Winner, Spur Award for Best Western Long Novel (Western Writers of America) and Southwest Book Award (Border Regional Library Association)

On February 10, 1918, John Power woke to the sound of bells and horses’ hooves. He was sharing a cabin near the family mine with his brother Tom and their father Jeff; hired man Tom Sisson was also nearby. Then gunfire erupted, and so began the day when the Power brothers engaged the Graham County Sheriff’s Department in the bloodiest shootout in Arizona history.

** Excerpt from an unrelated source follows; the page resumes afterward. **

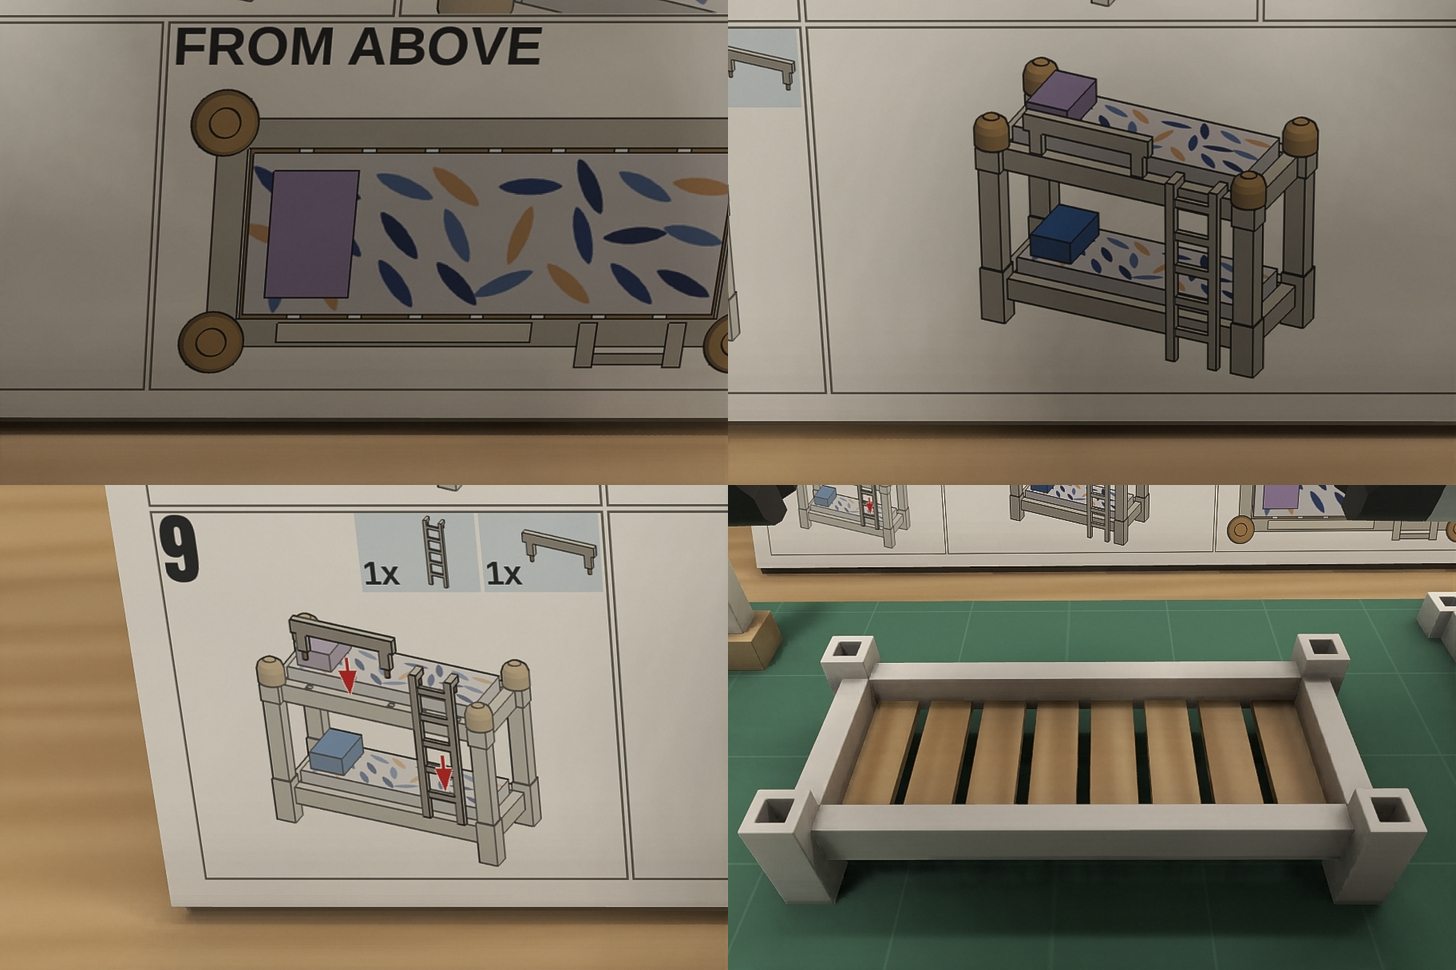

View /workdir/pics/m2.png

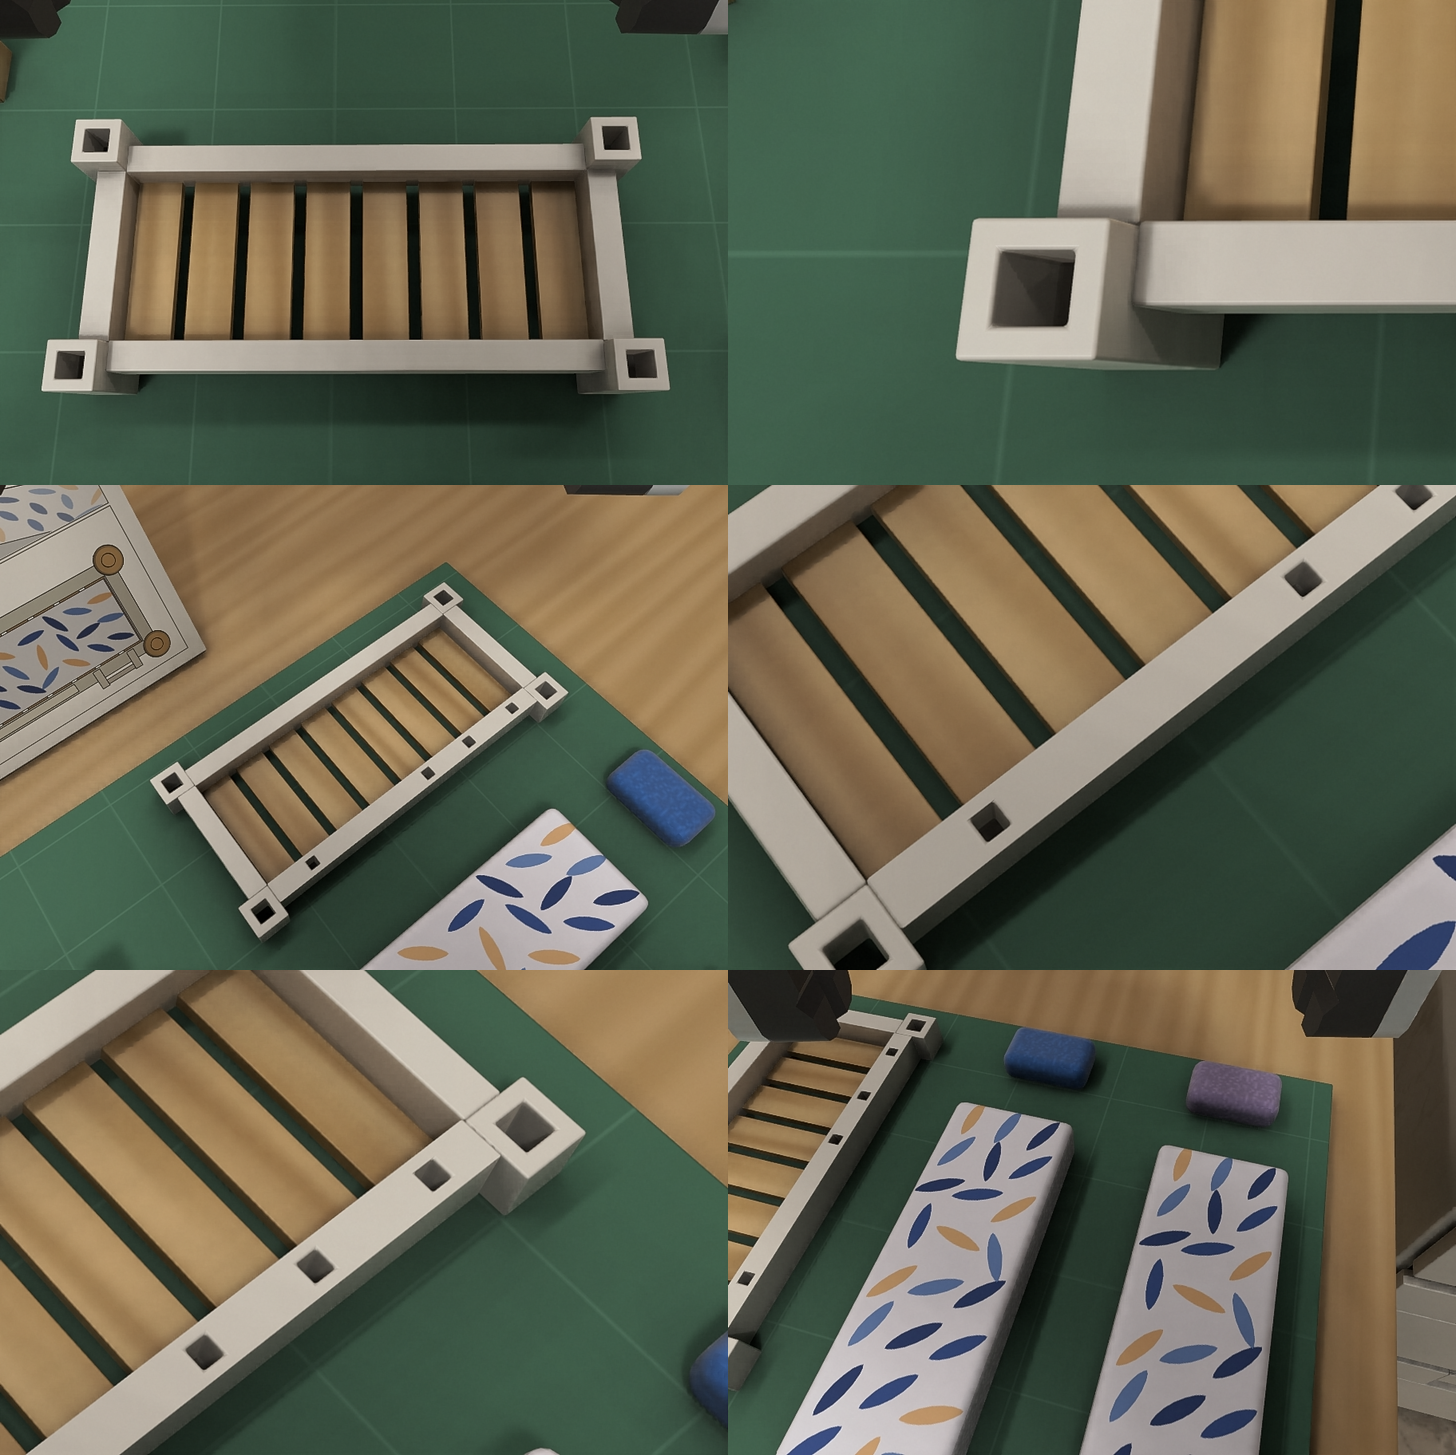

Now Thomas Cobb, author of Crazy Heart and Shavetail, has taken up the story in this powerful and meticulously researched nonfiction novel. What seems at first a simple tale of crime and pursuit takes on much greater meaning and complexity as the story traces the past lives of the main characters and interconnects them—all leading back to the deadly confrontation that begins the book. Cobb cunningly weaves the story of the Power brothers’ escape with flashbacks of the boys’ father’s life and his struggle to make a living ranching, logging, and mining in the West around the turn of the century. Deftly drawn characters and cleverly concealed motivations work seamlessly to blend a compelling family history with a desperate story of the brothers as they attempt to escape.

Grappling with themes of loyalty, masculinity, technology, and honor, this sweeping saga reveals the passion and brutality of frontier life in Arizona a hundred years ago. Richly authentic and beautifully written, With Blood in Their Eyes breathes dramatic new life into this nearly forgotten episode of the American West.